Monday, September 9, 2013

Biggest Fears

The years just before and after my mom died were the most stressful and difficult in my life. It often got to the point where I would stay out talking after stake institute classes (one-night-a-week church study classes for college-age students - for any non-Mormon readers) for hours with anyone who would stay with me because it was the closest I could get to actually relaxing. One guy in the single's group would stay out talking with me the longest each week. I confess that I was oblivious, due to already stated stress levels, to any deeper intentions on his end. I was just grateful for an excuse not to go home where the tension needed something much more heavy-duty than a mere knife...

One night, we got talking about facing the hard things in life and he said that he believes we will all ultimately have to face our biggest fears. He supported it by listing a couple big ones he'd already lived through. He then said that having done so, he did not find many things worth fearing anymore. While there were a number of things about this guy that I could not agree with, I have often reflected on this insight of his and find it valid in my own life.

In seminary (similar week-day classes for high-school age students) we had a get-to-know you activity at the beginning of one semester. As part of it, we were to give our greatest fear. It wasn't long for me to land on what was mine and so I waited patiently, listening as the question was answered around the room. There were plenty of spiders for girls (and even a guy or two). I think someone said they were afraid of a family member dying. Dying, themselves. Public speaking. Common things that aren't surprising. When it came to be my turn, I stood and said simply, "My greatest fear is that no-one will care about me." One of my classmates had a look of horror on his face at the thought of having no-one care about him. I guess people with good family relations and friends don't think of such things.

I think of the years after that where I would go to my classes, work, church, and manage everything for home and there are periods of time, sometimes months on end, where that 'fear' was reality. I'm sure some of you are thinking, 'Of course people cared about you. You probably just didn't realize it.' I would ask you if there is no evidence of the caring, such that the person is left looking at the world and their burdens alone, how does that 'caring' = caring? Much like the idea that 'faith without works is dead', a 'feeling' stated but not acted upon makes it an empty word. Does a player (male or female) who tells everyone they date 'I love you' actually love those they say it to? Or is it just a tool of manipulation with no intrinsic value? Or if it still has a seed of value, is that seed given enough nourishment to grow to anything sustainable?

I have faced finding my mother dead. I faced financial difficulties. I have faced some pretty difficult health problems. I have faced betrayal, rejection, and scorn. And I have faced the devastating effects that decades of abuse leaves behind. I considered the parking-lot friend's words valid when he spoke them, but I have come to recognize their truth through continuing experience.
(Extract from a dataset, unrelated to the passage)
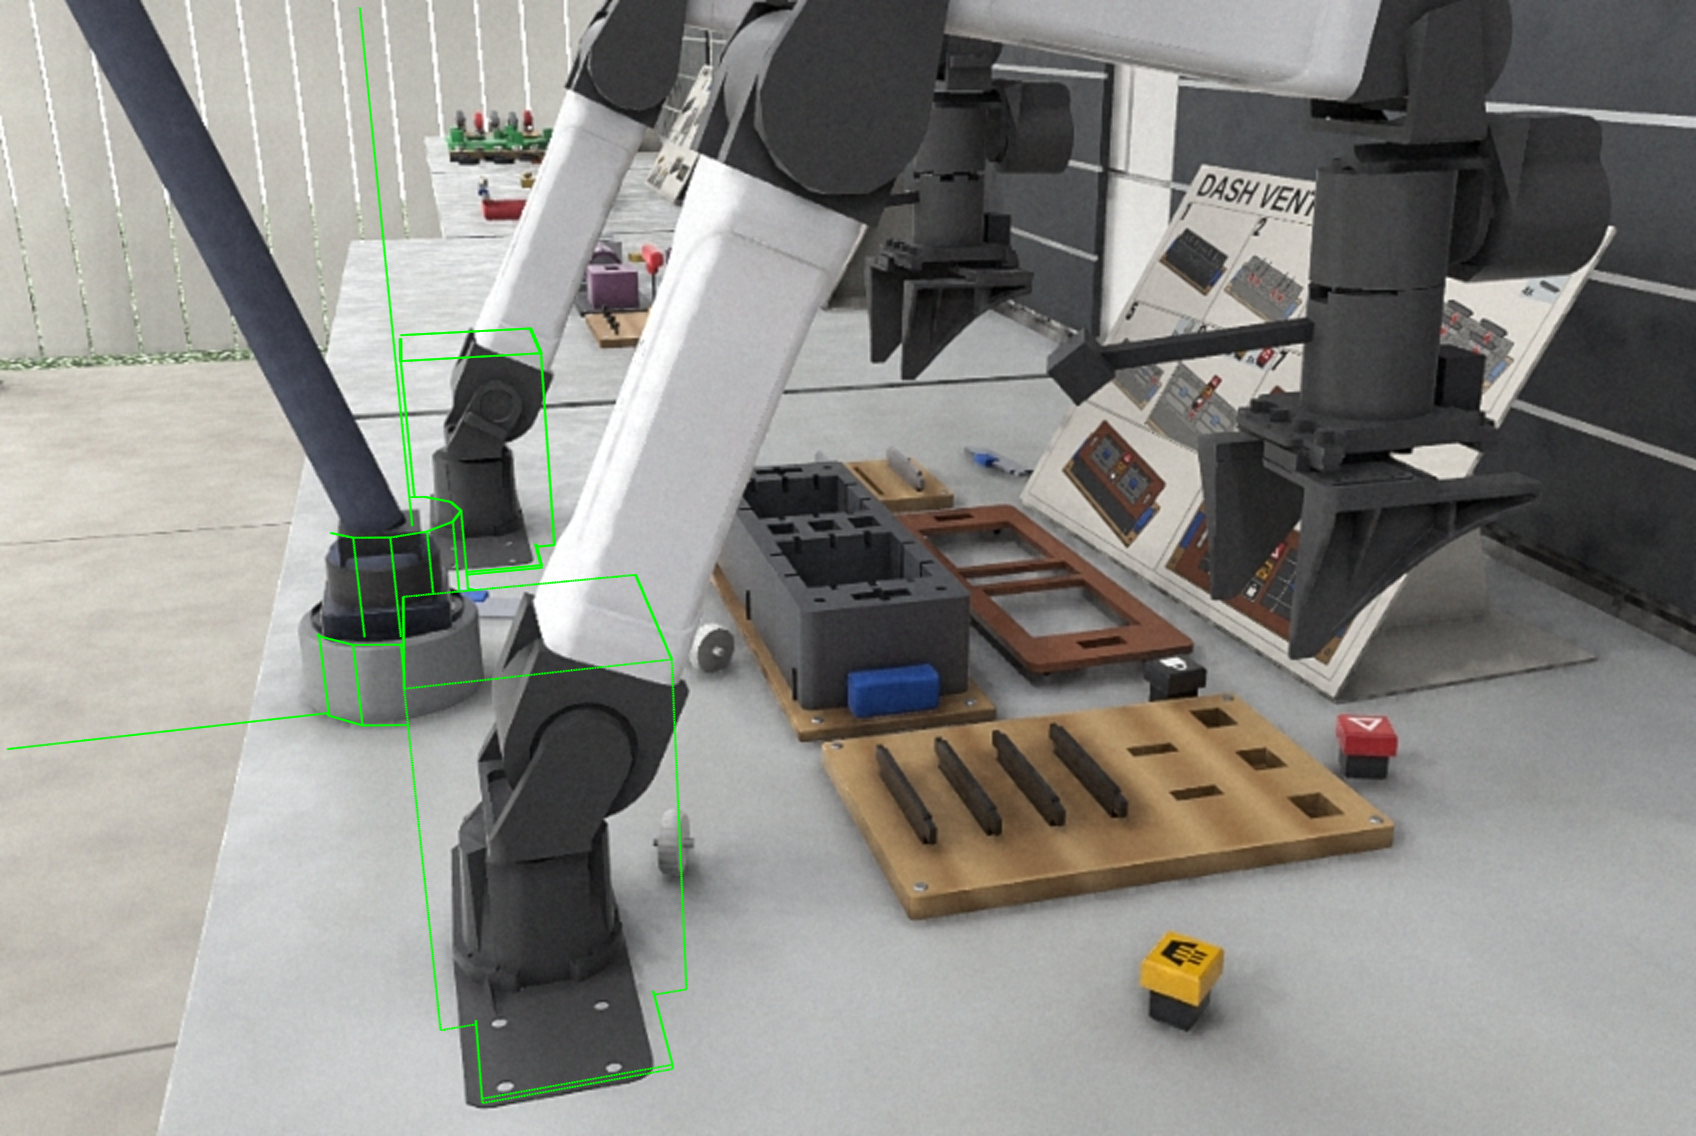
Why can I say that? I can because each time a person faces something so much bigger than them and refuses to be defeated they come to realize they were not so small to begin with. Because even when something is more than you can handle yourself, there are the few you can go to for a breather of help. You just have to be willing to look, to ask. I suppose my church membership may be seen as an advantage that others do not have, but I will tell you now - if you need help, look up the local bishop and give him a call. You don't have to be a member, you don't have to listen to missionary discussions. We are here to help anyone in need.

And in those instances where the people around you really just can't understand, consider that God does and that He's there to help you. For any atheist readers, consider that we are all part of the human race and as members in the same race, the same respect we can see applying to others we can apply to ourselves. We are worth fighting through the hard times even if it seems no one else thinks so. Think on how many have suffered such great things and pulled out the brighter and the stronger for it! Every one of us can do the same.

I have faced a lot. Some I had thought to fear and some that had not occurred to me to fear before they appeared. Ultimately, I have found that fear is not a very helpful emotion. It is a human emotion, though, and I tend to be most vulnerable to it when I am particularly stressed or tired. Despite the way my dad viewed them, emotions are not bad or the evidence of a weak person. Having survived so many things already, I have come to realize that each 'crises'  is really just the next puzzle, adventure, dilemma, challenge to overcome. It may not be easy, and it may stretch me farther than I imagined possible, but we humans are resilient creatures. And I know I can do it as I have already done so before. So really, what is there to fear?